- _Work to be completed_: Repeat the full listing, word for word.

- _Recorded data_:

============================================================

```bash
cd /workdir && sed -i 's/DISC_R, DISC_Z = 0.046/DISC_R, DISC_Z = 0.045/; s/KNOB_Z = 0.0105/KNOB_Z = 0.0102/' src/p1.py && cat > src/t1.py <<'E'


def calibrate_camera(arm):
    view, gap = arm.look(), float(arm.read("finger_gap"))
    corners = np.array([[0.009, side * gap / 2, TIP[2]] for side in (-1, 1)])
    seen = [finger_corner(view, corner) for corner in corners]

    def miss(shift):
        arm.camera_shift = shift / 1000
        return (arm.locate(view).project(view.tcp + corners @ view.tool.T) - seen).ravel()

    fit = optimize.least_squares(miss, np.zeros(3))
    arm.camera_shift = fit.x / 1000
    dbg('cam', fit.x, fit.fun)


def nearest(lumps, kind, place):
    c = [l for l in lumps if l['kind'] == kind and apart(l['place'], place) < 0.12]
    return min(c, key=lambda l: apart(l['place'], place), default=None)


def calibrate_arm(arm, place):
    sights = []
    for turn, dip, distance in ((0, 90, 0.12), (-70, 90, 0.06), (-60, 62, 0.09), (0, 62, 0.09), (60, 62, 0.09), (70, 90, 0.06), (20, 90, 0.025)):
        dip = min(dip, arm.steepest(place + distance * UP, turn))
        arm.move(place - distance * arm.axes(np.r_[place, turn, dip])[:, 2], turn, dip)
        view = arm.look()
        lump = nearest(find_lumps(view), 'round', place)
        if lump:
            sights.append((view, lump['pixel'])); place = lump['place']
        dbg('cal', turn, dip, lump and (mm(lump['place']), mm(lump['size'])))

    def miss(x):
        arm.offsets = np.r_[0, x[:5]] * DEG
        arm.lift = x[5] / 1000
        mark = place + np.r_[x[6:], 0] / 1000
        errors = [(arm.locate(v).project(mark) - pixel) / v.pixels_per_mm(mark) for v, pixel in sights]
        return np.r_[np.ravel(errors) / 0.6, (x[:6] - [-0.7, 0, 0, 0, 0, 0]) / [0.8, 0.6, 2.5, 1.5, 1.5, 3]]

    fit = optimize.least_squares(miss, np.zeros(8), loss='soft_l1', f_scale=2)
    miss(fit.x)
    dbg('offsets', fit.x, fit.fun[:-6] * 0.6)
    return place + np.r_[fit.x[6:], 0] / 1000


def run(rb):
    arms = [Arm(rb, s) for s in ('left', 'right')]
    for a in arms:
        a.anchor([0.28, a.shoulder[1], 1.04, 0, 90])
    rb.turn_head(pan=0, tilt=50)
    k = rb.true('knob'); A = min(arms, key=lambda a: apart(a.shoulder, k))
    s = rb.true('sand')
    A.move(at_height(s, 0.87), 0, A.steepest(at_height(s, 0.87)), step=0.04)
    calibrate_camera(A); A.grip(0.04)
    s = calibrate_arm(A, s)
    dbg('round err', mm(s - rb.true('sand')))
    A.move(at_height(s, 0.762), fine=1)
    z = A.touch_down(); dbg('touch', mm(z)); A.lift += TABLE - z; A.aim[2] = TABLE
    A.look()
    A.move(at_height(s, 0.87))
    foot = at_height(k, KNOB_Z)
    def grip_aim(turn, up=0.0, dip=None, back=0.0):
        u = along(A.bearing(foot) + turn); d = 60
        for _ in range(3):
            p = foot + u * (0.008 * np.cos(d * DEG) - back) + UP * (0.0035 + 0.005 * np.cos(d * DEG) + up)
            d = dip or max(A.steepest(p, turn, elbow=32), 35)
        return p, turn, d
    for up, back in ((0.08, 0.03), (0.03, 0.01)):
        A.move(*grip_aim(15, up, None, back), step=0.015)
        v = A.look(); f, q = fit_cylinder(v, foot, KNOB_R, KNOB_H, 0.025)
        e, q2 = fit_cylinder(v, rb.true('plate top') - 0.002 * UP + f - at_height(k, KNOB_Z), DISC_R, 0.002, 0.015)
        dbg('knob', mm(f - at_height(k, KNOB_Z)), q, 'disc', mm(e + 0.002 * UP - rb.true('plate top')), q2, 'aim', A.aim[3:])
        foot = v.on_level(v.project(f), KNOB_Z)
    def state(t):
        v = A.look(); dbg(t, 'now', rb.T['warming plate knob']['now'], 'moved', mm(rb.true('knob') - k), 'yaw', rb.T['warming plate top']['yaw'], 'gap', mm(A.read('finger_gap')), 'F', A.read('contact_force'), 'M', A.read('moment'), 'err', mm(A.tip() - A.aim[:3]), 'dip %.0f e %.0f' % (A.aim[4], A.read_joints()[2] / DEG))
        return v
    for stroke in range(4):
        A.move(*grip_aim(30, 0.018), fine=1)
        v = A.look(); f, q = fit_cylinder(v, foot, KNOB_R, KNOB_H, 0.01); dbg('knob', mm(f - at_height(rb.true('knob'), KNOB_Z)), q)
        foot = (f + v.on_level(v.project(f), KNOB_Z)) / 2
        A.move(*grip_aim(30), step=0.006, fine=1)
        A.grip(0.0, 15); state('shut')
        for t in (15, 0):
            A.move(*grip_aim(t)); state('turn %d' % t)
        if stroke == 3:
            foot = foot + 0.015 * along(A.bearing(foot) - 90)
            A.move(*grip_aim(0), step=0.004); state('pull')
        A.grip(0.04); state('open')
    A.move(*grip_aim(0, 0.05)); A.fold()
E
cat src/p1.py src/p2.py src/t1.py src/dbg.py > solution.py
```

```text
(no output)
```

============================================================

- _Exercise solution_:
```bash
cd /workdir && sed -i 's/DISC_R, DISC_Z = 0.046/DISC_R, DISC_Z = 0.045/; s/KNOB_Z = 0.0105/KNOB_Z = 0.0102/' src/p1.py && cat > src/t1.py <<'E'


def calibrate_camera(arm):
    view, gap = arm.look(), float(arm.read("finger_gap"))
    corners = np.array([[0.009, side * gap / 2, TIP[2]] for side in (-1, 1)])
    seen = [finger_corner(view, corner) for corner in corners]

    def miss(shift):
        arm.camera_shift = shift / 1000
        return (arm.locate(view).project(view.tcp + corners @ view.tool.T) - seen).ravel()

    fit = optimize.least_squares(miss, np.zeros(3))
    arm.camera_shift = fit.x / 1000
    dbg('cam', fit.x, fit.fun)


def nearest(lumps, kind, place):
    c = [l for l in lumps if l['kind'] == kind and apart(l['place'], place) < 0.12]
    return min(c, key=lambda l: apart(l['place'], place), default=None)


def calibrate_arm(arm, place):
    sights = []
    for turn, dip, distance in ((0, 90, 0.12), (-70, 90, 0.06), (-60, 62, 0.09), (0, 62, 0.09), (60, 62, 0.09), (70, 90, 0.06), (20, 90, 0.025)):
        dip = min(dip, arm.steepest(place + distance * UP, turn))
        arm.move(place - distance * arm.axes(np.r_[place, turn, dip])[:, 2], turn, dip)
        view = arm.look()
        lump = nearest(find_lumps(view), 'round', place)
        if lump:
            sights.append((view, lump['pixel'])); place = lump['place']
        dbg('cal', turn, dip, lump and (mm(lump['place']), mm(lump['size'])))

    def miss(x):
        arm.offsets = np.r_[0, x[:5]] * DEG
        arm.lift = x[5] / 1000
        mark = place + np.r_[x[6:], 0] / 1000
        errors = [(arm.locate(v).project(mark) - pixel) / v.pixels_per_mm(mark) for v, pixel in sights]
        return np.r_[np.ravel(errors) / 0.6, (x[:6] - [-0.7, 0, 0, 0, 0, 0]) / [0.8, 0.6, 2.5, 1.5, 1.5, 3]]

    fit = optimize.least_squares(miss, np.zeros(8), loss='soft_l1', f_scale=2)
    miss(fit.x)
    dbg('offsets', fit.x, fit.fun[:-6] * 0.6)
    return place + np.r_[fit.x[6:], 0] / 1000


def run(rb):
    arms = [Arm(rb, s) for s in ('left', 'right')]
    for a in arms:
        a.anchor([0.28, a.shoulder[1], 1.04, 0, 90])
    rb.turn_head(pan=0, tilt=50)
    k = rb.true('knob'); A = min(arms, key=lambda a: apart(a.shoulder, k))
    s = rb.true('sand')
    A.move(at_height(s, 0.87), 0, A.steepest(at_height(s, 0.87)), step=0.04)
    calibrate_camera(A); A.grip(0.04)
    s = calibrate_arm(A, s)
    dbg('round err', mm(s - rb.true('sand')))
    A.move(at_height(s, 0.762), fine=1)
    z = A.touch_down(); dbg('touch', mm(z)); A.lift += TABLE - z; A.aim[2] = TABLE
    A.look()
    A.move(at_height(s, 0.87))
    foot = at_height(k, KNOB_Z)
    def grip_aim(turn, up=0.0, dip=None, back=0.0):
        u = along(A.bearing(foot) + turn); d = 60
        for _ in range(3):
            p = foot + u * (0.008 * np.cos(d * DEG) - back) + UP * (0.0035 + 0.005 * np.cos(d * DEG) + up)
            d = dip or max(A.steepest(p, turn, elbow=32), 35)
        return p, turn, d
    for up, back in ((0.08, 0.03), (0.03, 0.01)):
        A.move(*grip_aim(15, up, None, back), step=0.015)
        v = A.look(); f, q = fit_cylinder(v, foot, KNOB_R, KNOB_H, 0.025)
        e, q2 = fit_cylinder(v, rb.true('plate top') - 0.002 * UP + f - at_height(k, KNOB_Z), DISC_R, 0.002, 0.015)
        dbg('knob', mm(f - at_height(k, KNOB_Z)), q, 'disc', mm(e + 0.002 * UP - rb.true('plate top')), q2, 'aim', A.aim[3:])
        foot = v.on_level(v.project(f), KNOB_Z)
    def state(t):
        v = A.look(); dbg(t, 'now', rb.T['warming plate knob']['now'], 'moved', mm(rb.true('knob') - k), 'yaw', rb.T['warming plate top']['yaw'], 'gap', mm(A.read('finger_gap')), 'F', A.read('contact_force'), 'M', A.read('moment'), 'err', mm(A.tip() - A.aim[:3]), 'dip %.0f e %.0f' % (A.aim[4], A.read_joints()[2] / DEG))
        return v
    for stroke in range(4):
        A.move(*grip_aim(30, 0.018), fine=1)
        v = A.look(); f, q = fit_cylinder(v, foot, KNOB_R, KNOB_H, 0.01); dbg('knob', mm(f - at_height(rb.true('knob'), KNOB_Z)), q)
        foot = (f + v.on_level(v.project(f), KNOB_Z)) / 2
        A.move(*grip_aim(30), step=0.006, fine=1)
        A.grip(0.0, 15); state('shut')
        for t in (15, 0):
            A.move(*grip_aim(t)); state('turn %d' % t)
        if stroke == 3:
            foot = foot + 0.015 * along(A.bearing(foot) - 90)
            A.move(*grip_aim(0), step=0.004); state('pull')
        A.grip(0.04); state('open')
    A.move(*grip_aim(0, 0.05)); A.fold()
E
cat src/p1.py src/p2.py src/t1.py src/dbg.py > solution.py
```

```text
(no output)
```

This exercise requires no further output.